News had arrived here of Yaxley's visit to your Majesty and his return. The Queen was informed that his mission was for three purposes, namely ; to advise your Majesty of his Queen's wedding and ask your Majesty's approval of it ; to ask for aid against the rebels on the assurance that they had risen against religion, and thirdly to crave an advance of money for which they would give security in Antwerp. They said that this Queen was helping the rebels and that I had written to your Majesty that such was not the case. Your Majesty had replied that you were pleased with the marriage, and as regarded the rebels that you were willing, if the queen of Scotland wished to send a person to prevail upon this Queen not to give any help, and in case of the refusal of the latter your Majesty would take such steps as might be advisable. With regard to the rest Yaxley was said to have returned disappointed, whereat they rejoiced.

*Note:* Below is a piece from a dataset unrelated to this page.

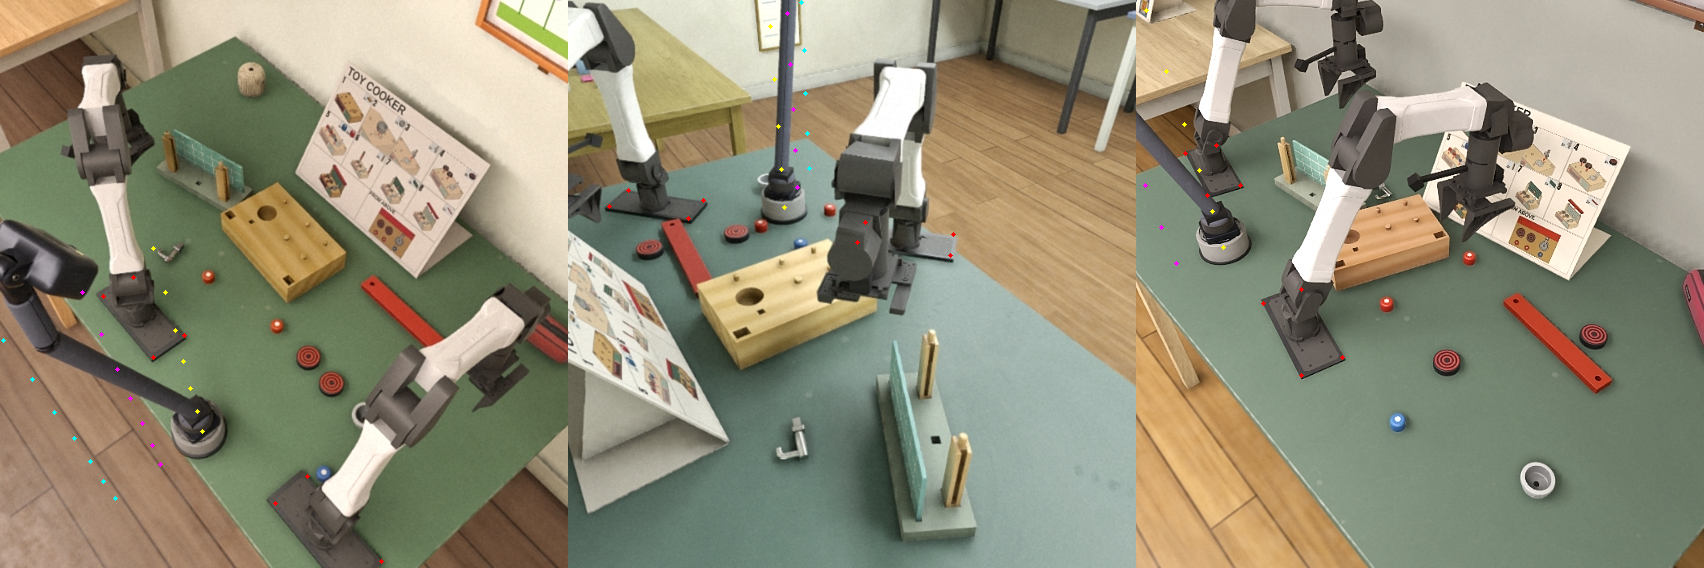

Parliament has been prorogued until the 13th November. It was to have commenced in February, next month. The ambassador who has been appointed to reside in your Majesty's court has visited me, and yesterday accompanied me to and from the palace. His name is Curtene (Man) and he is a worthy person who speaks Italian, and upon whom, notwithstanding that he is married, the Queen has conferred the deanery of Ghio celtre (Gloucester) and other preferments which are worth some 2,000 ducats a year. They tell me that his greatest merit is that he is a stanch heretic. Another one goes to France who is married to a sister of Cecil's wife. (fn. 2) —London, 28th January 1566.


  • 1. For details of this quarrel, which appears to have been ostensibly about a game at forfeits, see letter from Giacomo Surnian, 19th February 1566 in Calendar of State Papers, Venetian, vol. vii.
  • 2. Sir Thomas Hoby. He died in Paris in July of the same year.